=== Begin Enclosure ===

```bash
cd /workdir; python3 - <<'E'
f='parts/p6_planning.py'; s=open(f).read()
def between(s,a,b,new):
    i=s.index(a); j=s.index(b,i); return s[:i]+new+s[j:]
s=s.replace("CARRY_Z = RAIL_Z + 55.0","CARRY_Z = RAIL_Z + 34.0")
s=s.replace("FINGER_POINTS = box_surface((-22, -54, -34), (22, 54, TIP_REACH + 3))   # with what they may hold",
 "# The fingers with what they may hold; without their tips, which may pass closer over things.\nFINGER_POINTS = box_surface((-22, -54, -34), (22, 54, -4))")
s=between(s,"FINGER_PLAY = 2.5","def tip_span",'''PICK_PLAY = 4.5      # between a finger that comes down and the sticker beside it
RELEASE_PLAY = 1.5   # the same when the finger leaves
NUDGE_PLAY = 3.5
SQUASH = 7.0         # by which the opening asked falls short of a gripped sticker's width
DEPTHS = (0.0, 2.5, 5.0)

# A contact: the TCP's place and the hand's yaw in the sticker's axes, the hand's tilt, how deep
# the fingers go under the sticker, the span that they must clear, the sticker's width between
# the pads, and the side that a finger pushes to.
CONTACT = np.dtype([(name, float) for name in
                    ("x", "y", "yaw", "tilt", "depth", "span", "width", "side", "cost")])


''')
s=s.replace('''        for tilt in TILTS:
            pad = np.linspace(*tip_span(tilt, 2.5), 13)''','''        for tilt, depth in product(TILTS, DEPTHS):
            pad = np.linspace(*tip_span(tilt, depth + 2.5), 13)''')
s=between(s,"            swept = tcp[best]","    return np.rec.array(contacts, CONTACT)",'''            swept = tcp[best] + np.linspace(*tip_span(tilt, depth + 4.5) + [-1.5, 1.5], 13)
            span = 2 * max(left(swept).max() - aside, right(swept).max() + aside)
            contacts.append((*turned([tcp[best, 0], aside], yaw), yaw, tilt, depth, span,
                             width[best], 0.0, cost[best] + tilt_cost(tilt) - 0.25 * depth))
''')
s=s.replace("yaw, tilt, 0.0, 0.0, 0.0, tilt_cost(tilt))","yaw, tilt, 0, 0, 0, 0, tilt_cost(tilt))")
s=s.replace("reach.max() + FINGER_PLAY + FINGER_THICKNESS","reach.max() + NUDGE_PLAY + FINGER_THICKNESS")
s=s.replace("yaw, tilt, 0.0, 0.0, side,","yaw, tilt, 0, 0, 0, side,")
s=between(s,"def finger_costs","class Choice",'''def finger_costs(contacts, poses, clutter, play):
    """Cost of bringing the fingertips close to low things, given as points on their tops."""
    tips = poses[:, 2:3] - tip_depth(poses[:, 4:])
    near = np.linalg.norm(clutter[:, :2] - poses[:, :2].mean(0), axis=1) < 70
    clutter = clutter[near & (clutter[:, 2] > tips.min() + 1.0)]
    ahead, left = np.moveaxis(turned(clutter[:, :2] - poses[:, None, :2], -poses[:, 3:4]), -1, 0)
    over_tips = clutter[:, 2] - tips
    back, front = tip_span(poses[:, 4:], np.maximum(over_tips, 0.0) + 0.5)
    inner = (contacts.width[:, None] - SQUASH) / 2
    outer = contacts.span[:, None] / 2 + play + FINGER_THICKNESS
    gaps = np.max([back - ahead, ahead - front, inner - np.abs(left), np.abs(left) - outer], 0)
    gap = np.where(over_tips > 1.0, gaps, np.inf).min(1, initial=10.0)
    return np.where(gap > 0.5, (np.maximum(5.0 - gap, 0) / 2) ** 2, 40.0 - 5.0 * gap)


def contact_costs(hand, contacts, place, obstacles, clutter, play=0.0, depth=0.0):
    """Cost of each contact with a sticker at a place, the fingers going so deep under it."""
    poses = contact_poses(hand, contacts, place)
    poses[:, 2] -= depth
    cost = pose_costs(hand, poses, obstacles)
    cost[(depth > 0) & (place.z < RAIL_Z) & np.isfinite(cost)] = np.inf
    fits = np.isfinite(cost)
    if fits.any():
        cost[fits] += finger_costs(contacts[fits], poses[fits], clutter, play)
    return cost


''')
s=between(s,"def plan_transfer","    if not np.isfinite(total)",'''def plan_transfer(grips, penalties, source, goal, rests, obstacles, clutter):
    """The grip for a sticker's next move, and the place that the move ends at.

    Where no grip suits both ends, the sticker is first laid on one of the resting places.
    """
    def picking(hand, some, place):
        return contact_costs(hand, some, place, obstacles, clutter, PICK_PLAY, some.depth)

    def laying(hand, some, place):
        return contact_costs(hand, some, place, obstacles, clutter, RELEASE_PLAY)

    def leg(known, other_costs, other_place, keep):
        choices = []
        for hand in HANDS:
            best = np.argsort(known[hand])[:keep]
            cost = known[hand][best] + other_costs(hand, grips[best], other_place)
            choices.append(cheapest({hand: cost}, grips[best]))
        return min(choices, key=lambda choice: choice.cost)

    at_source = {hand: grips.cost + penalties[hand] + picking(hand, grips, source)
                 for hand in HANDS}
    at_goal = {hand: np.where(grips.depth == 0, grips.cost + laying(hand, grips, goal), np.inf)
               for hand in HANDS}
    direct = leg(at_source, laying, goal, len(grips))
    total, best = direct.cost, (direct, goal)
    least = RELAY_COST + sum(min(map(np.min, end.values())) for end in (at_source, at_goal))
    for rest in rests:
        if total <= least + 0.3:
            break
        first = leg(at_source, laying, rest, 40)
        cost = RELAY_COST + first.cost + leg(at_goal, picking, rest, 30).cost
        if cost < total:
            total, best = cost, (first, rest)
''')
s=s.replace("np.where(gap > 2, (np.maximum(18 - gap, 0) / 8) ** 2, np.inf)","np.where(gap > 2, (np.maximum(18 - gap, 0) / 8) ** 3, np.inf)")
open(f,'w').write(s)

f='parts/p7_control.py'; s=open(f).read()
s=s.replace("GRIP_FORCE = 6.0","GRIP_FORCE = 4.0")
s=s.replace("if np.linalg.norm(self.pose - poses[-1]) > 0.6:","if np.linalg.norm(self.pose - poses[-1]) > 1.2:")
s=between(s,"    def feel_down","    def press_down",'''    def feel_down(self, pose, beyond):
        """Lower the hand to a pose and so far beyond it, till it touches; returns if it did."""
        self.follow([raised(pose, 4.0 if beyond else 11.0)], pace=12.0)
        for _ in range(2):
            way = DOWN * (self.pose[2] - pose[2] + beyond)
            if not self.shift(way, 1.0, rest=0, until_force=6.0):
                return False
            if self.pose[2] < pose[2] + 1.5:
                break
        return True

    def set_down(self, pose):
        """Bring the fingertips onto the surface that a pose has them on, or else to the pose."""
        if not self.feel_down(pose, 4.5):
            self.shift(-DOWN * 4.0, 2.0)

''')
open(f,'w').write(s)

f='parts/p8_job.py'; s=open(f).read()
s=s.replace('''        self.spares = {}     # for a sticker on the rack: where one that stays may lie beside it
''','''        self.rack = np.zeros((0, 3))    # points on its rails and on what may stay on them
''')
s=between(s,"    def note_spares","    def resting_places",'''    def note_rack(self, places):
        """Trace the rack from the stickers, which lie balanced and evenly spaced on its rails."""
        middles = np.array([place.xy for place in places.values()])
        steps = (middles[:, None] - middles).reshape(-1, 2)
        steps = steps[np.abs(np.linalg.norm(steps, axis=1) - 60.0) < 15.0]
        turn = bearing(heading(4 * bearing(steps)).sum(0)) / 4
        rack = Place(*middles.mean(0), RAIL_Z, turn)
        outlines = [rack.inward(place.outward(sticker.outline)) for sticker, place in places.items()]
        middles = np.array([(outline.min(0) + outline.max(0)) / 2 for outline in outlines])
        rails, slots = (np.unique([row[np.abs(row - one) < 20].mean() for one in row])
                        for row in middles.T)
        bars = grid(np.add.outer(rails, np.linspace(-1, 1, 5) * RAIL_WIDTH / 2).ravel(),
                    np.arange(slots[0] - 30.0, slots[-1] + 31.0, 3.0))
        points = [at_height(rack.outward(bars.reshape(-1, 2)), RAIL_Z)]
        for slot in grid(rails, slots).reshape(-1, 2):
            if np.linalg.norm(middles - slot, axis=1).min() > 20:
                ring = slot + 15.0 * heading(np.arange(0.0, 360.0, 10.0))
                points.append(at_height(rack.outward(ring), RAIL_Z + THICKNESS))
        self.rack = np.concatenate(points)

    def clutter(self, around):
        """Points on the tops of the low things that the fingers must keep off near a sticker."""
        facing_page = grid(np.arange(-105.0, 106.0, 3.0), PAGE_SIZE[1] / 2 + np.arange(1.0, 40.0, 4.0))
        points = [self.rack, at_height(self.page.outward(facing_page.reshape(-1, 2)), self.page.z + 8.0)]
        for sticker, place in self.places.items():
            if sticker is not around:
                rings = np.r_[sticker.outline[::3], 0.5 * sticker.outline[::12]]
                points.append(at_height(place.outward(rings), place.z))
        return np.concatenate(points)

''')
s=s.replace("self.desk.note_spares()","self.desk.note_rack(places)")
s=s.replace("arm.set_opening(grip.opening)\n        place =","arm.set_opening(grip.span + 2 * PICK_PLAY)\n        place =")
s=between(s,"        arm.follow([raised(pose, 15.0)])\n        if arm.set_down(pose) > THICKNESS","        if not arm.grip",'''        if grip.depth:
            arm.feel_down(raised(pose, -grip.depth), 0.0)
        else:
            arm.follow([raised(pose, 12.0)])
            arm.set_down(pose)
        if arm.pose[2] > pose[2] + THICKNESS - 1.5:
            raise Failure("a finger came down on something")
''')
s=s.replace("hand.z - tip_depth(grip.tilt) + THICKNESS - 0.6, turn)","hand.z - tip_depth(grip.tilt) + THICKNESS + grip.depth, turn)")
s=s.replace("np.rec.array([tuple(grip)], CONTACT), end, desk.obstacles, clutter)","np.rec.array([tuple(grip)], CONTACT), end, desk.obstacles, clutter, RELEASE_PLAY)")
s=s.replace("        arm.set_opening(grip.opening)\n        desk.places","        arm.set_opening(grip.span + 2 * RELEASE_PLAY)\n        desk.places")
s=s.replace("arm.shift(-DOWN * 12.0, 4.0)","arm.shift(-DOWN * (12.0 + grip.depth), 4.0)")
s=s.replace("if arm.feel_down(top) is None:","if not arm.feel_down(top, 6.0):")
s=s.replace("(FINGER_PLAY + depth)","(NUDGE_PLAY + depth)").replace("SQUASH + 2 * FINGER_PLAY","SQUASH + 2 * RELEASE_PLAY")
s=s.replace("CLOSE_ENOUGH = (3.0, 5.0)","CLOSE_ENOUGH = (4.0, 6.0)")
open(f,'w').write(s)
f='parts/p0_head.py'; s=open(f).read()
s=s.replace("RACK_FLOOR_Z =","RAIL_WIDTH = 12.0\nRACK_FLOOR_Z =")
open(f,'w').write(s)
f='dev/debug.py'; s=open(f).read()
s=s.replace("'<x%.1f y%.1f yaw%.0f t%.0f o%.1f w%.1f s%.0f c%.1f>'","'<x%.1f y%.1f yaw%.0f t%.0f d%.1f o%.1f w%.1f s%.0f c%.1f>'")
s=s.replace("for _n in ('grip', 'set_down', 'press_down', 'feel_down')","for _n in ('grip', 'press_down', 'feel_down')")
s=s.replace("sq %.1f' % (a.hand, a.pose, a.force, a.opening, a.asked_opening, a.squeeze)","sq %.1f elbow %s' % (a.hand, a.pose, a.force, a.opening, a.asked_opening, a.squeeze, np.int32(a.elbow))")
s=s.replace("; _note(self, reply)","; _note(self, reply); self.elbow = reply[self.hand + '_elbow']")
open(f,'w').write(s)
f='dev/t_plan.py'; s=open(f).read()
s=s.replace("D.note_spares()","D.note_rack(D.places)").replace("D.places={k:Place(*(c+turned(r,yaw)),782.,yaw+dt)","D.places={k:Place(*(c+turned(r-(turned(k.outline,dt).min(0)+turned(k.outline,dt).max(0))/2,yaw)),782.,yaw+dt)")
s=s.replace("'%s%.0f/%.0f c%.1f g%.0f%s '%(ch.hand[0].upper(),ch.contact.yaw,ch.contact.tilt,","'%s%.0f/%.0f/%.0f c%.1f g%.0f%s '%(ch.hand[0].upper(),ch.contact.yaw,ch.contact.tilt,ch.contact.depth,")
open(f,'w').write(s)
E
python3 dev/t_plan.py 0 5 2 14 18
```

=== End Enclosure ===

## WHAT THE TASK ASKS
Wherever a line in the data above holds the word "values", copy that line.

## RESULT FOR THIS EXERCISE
    least = RELAY_COST + sum(min(map(np.min, end.values())) for end in (at_source, at_goal))
        middles = np.array([place.xy for place in places.values()])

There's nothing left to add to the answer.